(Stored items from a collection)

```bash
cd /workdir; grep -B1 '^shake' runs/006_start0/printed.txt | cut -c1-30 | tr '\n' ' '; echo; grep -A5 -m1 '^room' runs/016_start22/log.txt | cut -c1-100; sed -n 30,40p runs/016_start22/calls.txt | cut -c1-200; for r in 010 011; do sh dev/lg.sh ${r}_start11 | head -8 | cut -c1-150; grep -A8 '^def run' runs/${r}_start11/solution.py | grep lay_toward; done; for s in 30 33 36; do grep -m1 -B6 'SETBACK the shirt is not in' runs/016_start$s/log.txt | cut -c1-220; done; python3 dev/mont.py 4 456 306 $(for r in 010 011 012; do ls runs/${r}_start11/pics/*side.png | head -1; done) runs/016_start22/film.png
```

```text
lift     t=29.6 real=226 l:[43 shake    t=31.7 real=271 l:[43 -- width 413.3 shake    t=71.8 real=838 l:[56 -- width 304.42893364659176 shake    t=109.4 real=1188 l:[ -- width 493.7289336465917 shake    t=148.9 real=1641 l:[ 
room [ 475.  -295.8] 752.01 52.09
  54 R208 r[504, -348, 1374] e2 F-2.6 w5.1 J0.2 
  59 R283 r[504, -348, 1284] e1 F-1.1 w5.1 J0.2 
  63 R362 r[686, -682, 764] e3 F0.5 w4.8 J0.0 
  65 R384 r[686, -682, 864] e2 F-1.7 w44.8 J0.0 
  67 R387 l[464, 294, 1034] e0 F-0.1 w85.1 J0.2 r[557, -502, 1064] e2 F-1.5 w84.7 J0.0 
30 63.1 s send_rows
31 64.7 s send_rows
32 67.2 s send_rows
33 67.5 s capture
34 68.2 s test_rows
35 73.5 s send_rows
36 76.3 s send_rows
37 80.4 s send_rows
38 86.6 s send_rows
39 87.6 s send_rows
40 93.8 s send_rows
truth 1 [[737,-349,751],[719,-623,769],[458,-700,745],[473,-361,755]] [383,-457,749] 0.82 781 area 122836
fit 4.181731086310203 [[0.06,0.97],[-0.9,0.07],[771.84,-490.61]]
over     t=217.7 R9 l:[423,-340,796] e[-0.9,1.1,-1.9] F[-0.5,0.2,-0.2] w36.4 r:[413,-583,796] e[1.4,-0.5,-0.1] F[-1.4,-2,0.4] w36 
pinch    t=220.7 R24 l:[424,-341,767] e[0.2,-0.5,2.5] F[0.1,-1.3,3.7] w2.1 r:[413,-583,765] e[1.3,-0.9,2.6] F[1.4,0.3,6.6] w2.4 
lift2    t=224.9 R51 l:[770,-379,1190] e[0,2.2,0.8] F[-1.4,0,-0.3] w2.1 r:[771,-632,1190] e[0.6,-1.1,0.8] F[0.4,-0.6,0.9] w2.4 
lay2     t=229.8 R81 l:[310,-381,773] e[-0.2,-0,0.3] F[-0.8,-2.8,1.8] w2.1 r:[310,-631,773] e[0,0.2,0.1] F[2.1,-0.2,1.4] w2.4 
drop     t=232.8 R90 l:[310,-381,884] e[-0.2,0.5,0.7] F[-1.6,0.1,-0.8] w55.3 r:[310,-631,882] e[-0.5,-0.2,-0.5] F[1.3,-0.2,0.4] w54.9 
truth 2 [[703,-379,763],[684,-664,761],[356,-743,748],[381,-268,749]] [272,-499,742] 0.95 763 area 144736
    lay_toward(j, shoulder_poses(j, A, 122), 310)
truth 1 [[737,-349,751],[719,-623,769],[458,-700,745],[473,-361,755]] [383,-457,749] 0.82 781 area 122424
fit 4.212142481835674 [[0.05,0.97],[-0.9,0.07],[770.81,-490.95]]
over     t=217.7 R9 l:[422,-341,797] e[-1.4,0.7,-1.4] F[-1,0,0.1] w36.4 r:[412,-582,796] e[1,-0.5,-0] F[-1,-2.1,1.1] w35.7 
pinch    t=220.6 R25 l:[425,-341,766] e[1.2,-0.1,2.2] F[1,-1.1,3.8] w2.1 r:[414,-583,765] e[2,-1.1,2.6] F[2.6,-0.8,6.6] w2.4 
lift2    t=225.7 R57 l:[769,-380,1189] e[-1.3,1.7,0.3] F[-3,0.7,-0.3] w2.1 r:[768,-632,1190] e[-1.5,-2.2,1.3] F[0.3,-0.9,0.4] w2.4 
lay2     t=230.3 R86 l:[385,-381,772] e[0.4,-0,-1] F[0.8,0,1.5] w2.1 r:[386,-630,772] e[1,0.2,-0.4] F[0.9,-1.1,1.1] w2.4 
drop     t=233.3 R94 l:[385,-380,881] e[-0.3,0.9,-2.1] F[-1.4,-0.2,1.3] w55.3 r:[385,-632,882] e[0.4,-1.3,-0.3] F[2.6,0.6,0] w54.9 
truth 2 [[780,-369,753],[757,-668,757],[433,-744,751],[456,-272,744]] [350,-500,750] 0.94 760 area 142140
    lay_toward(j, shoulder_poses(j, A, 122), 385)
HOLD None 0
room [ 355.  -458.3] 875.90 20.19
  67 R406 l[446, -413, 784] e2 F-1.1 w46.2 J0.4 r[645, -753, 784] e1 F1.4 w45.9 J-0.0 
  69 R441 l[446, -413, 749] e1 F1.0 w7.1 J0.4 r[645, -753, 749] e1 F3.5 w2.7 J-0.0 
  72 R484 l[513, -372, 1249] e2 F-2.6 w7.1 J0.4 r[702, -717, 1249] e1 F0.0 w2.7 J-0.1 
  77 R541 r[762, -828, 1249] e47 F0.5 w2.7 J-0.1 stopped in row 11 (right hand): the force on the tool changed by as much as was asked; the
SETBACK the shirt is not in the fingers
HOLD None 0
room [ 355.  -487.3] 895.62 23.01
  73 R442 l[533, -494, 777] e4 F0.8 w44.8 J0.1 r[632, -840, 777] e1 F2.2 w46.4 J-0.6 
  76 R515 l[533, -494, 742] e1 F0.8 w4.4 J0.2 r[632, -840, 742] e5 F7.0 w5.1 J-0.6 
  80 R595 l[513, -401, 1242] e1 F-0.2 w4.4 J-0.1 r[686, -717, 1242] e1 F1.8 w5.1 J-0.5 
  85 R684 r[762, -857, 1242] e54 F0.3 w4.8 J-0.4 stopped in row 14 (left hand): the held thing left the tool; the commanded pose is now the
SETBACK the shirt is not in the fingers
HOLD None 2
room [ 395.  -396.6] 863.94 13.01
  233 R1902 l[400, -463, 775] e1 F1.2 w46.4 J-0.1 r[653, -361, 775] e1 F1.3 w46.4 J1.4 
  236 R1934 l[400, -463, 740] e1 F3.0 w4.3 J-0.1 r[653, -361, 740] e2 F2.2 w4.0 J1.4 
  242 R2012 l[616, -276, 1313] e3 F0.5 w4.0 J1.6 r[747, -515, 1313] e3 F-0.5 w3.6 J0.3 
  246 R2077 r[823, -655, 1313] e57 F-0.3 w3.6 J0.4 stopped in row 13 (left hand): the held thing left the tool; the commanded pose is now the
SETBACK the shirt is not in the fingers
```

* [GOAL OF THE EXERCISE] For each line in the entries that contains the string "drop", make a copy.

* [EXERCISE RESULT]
drop     t=232.8 R90 l:[310,-381,884] e[-0.2,0.5,0.7] F[-1.6,0.1,-0.8] w55.3 r:[310,-631,882] e[-0.5,-0.2,-0.5] F[1.3,-0.2,0.4] w54.9 
drop     t=233.3 R94 l:[385,-380,881] e[-0.3,0.9,-2.1] F[-1.4,-0.2,1.3] w55.3 r:[385,-632,882] e[0.4,-1.3,-0.3] F[2.6,0.6,0] w54.9 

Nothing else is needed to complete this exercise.